Quickly extract pieces of lines from a large CSV file

I have a large CSV file full of stock data formatted as such:

Ticker Symbol, Date, [some variables ...]

So, each line starts with a character (for example, "AMZN"), then has a date, then has 12 variables associated with the price or volume on the selected date. This file contains about 10,000 different securities, and I have a line for every day when the shares were publicly sold for each of them. The file is sorted alphabetically by ticker character, and the second by date. The entire file is about 3.3 GB.

The task I want to solve would be to be able to retrieve the last n rows of data for a given ticker symbol relative to the current date. I have code that does this, but based on my observations, it seems to take an average of about 8-10 seconds for each search (all tests retrieved 100 rows).

I have functions that I would like to run in order to require me to capture such chunks for hundreds or thousands of characters, and I really would like to reduce the time. My code is inefficient, but I'm not sure how to make it work faster.
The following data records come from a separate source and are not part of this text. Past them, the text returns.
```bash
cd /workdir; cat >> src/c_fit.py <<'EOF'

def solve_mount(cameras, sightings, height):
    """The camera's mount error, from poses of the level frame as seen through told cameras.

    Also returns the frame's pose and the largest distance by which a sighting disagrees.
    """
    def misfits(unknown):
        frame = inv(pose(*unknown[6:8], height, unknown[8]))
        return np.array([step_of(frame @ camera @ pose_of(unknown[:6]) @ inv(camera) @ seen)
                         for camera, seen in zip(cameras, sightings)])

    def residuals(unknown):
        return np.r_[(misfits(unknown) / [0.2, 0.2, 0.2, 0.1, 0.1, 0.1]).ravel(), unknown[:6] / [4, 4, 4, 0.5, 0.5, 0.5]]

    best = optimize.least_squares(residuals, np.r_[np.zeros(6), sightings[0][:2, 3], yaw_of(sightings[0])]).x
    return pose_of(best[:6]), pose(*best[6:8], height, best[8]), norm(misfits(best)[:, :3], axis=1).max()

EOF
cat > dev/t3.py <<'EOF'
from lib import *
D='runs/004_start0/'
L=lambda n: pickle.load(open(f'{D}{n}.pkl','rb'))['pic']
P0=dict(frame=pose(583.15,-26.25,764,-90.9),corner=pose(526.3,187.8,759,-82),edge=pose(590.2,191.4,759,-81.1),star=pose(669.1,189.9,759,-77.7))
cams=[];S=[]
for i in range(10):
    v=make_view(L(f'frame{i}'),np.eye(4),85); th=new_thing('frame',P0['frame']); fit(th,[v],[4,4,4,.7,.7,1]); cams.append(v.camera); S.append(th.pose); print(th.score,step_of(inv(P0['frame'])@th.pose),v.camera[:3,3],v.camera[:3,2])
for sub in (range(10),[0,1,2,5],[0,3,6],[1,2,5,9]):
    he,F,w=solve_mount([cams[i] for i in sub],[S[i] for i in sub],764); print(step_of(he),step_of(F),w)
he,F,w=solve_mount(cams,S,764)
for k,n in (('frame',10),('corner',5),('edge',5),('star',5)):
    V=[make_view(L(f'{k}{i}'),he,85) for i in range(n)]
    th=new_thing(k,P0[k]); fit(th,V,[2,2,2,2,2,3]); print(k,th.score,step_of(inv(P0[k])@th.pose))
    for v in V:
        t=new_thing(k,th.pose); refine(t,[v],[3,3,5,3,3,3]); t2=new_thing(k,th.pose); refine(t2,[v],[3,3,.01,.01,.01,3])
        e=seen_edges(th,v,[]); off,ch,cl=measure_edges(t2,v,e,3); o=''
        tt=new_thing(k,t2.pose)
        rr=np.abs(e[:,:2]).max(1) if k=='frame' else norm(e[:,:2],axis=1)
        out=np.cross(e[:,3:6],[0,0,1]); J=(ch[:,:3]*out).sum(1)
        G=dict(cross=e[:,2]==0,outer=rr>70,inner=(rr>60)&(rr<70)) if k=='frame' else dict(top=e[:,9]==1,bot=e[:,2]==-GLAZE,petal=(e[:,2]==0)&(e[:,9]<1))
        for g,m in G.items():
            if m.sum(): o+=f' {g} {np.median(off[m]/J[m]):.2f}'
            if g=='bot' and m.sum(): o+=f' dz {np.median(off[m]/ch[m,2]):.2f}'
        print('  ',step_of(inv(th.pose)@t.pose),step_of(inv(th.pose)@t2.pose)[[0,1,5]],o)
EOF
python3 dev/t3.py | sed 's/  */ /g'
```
First, I have a function called getData:

def getData(symbol, filename): out = ["Symbol","Date","Open","High","Low","Close","Volume","Dividend", "Split","Adj_Open","Adj_High","Adj_Low","Adj_Close","Adj_Volume"] l = len(symbol) beforeMatch = True with open(filename, 'r') as f: for line in f: match = checkMatch(symbol, l, line) if beforeMatch and match: beforeMatch = False out.append(formatLineData(line[:-1].split(","))) elif not beforeMatch and match: out.append(formatLineData(line[:-1].split(","))) elif not beforeMatch and not match: break return out 

(This code contains several helper functions, checkMatch and formatLineData, which I will show below). Then there is another function called getDataColumn that gets the column I want with the correct number of days represented:

 def getDataColumn(symbol, col=12, numDays=100, changeRateTransform=False): dataset = getData(symbol) if not changeRateTransform: column = [day[col] for day in dataset[-numDays:]] else: n = len(dataset) column = [(dataset[i][col] - dataset[i-1][col])/dataset[i-1][col] for i in range(n - numDays, n)] return column 

(changeRateTransform converts raw numbers to daily rate of change numbers if True.) Helper functions:

 def checkMatch(symbol, symbolLength, line): out = False if line[:symbolLength+1] == symbol + ",": out = True return out def formatLineData(lineData): out = [lineData[0]] out.append(datetime.strptime(lineData[1], '%Y-%m-%d').date()) out += [float(d) for d in lineData[2:6]] out += [int(float(d)) for d in lineData[6:9]] out += [float(d) for d in lineData[9:13]] out.append(int(float(lineData[13]))) return out 

Does anyone have an idea about which parts of my code are slower, and how can I do this better? I cannot do the kind of analysis that I want to do without speeding it up.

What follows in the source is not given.